Each experiment was repeated at least 3 times. Data were presented as the means ± SD. The results of Transwell chamber assay and western blot analysis were analyzed using the t-test. The Mann-Whitney U test was used to analyze the results of PCR. Results were considered statistically significant at P<0.05.

To examine the effect of SphK1 on the migration of human CRC cells, the cells were exposed to 20 µM SKI-II for 48 h, in order to inhibit SphK1 expression. The migrating cells were observed under an inverted microscope. The results revealed that the number of migrating cells in the SK group was significantly lower than that of the cells in the N group in all 4 CRC cell lines (P<0.05; Fig. 1), indicating that SphK1 plays an important role in CRC cell migration.

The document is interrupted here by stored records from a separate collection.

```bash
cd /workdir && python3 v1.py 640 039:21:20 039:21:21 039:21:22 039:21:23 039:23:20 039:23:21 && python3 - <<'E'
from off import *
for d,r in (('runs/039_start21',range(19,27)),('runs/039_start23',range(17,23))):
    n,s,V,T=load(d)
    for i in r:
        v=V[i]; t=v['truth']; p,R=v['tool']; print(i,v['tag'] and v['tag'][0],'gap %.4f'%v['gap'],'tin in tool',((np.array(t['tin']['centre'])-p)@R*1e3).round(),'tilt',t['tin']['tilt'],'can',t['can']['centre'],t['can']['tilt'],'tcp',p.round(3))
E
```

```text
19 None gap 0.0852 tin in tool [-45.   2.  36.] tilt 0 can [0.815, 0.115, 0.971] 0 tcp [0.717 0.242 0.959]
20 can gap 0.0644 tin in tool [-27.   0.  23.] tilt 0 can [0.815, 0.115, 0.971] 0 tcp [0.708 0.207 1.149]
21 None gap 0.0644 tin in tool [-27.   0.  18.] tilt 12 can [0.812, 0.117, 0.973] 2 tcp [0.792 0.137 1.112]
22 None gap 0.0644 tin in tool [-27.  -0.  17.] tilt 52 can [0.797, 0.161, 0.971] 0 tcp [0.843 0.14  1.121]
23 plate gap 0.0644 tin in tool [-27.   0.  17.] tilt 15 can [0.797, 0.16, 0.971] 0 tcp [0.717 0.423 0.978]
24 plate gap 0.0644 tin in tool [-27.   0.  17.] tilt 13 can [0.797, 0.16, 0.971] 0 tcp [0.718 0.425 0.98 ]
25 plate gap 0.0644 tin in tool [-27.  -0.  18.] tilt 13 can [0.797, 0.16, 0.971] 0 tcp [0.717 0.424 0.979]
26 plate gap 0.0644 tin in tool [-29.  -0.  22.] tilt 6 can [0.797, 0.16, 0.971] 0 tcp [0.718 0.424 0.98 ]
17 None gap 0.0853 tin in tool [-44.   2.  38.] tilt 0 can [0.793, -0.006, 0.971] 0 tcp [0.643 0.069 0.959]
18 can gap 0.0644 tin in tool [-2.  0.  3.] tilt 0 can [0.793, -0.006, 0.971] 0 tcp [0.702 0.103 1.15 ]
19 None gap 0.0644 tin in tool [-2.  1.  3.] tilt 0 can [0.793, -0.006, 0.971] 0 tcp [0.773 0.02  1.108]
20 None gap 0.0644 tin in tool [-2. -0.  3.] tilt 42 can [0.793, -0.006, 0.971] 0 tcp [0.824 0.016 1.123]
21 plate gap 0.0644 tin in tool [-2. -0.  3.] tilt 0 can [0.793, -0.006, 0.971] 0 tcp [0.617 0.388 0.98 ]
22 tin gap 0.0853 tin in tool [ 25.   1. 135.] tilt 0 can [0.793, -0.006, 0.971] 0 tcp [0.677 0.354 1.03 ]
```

In order to investigate the signaling pathways involved in the regulatory effects of SphK1 on the migratory abitlity of CRC cells, some EMT-related markers were examined in the present study. EMT is known to play a critical role in the metastasis of cancer cells (24,25). The mRNA expression of EMT-related makers was detected, including the expression of the transcription factor, Slug (26), the mesenchymal cell markers, vimentin and N-cadherin, and the epithelial cell marker, E-cadherin (27–29). As shown in Fig. 2, the mRNA levels of Slug, vimentin and N-cadherin decreased, whereas that of E-cadherin increased (P<0.05). This indicated that the suppression of SphK1 suppressed Slug, vimentin and N-cadherin gene expression, while it promoted E-cadherin gene expression.

The results revealed that the expression of Slug, vimentin and N-cadherin decreased, whereas that of E-cadherin increased following the suppression of SphK1 (P<0.05; Figs. 3 and 4). These results were consistent with those obtained by PCR.

Compared to the N group, although in the SK group FAK mRNA and total FAK protein expression exhibited no significant difference (P>0.05; Fig. 5B and D), p-FAK protein expression was markedly decreased (P<0.05; Figs. 3 and 5E). This indicated that SphK1 regulated the expression of p-FAK, suggesting that SphK1 is involved in modulating the FAK pathway.

To date, some researchers have demonstrated that FAK is involved in regulating the EMT process in cancer cells (30). Moreover, FAK affects the expression of Slug (31). In this study, our results revealed that the numbers of migrating cells in the PF group were lower than those in the N group in the Caco2, HT29, RKO and HCT116 cells (P<0.05; Fig. 1 and 6A). In addition, compared with the N group, the mRNA expression levels of FAK, Slug, vimentin and N-cadherin in the PF group were decreased, whereas the mRNA expression level of E-cadherin was increased (P<0.05; Fig. 6B). Moreover, the protein expression levels of FAK, p-FAK, Slug, vimentin and N-cadherin in the PF group were lower than the levels in the N group (P<0.05; Figs. 3 and 6C). Similar with the mRNA expression, the protein expression of E-cadherin in the PF group was higher than that in the N group (P<0.05; Figs. 3 and 6C). Thus, the results revealed that FAK may affect the mRNA and protein expression levels of Slug, vimentin, N-cadherin and E-cadherin, as well as the cell migratory ability.

On the whole, according to our data, it can be suggested that SphK1 modulates the expression of Slug, E-cadherin, N-cadherin and vimentin, as well as CRC cell metastasis by regulating the expression of p-FAK in Caco2, HT29, RKO, HCT116 CRC cell lines.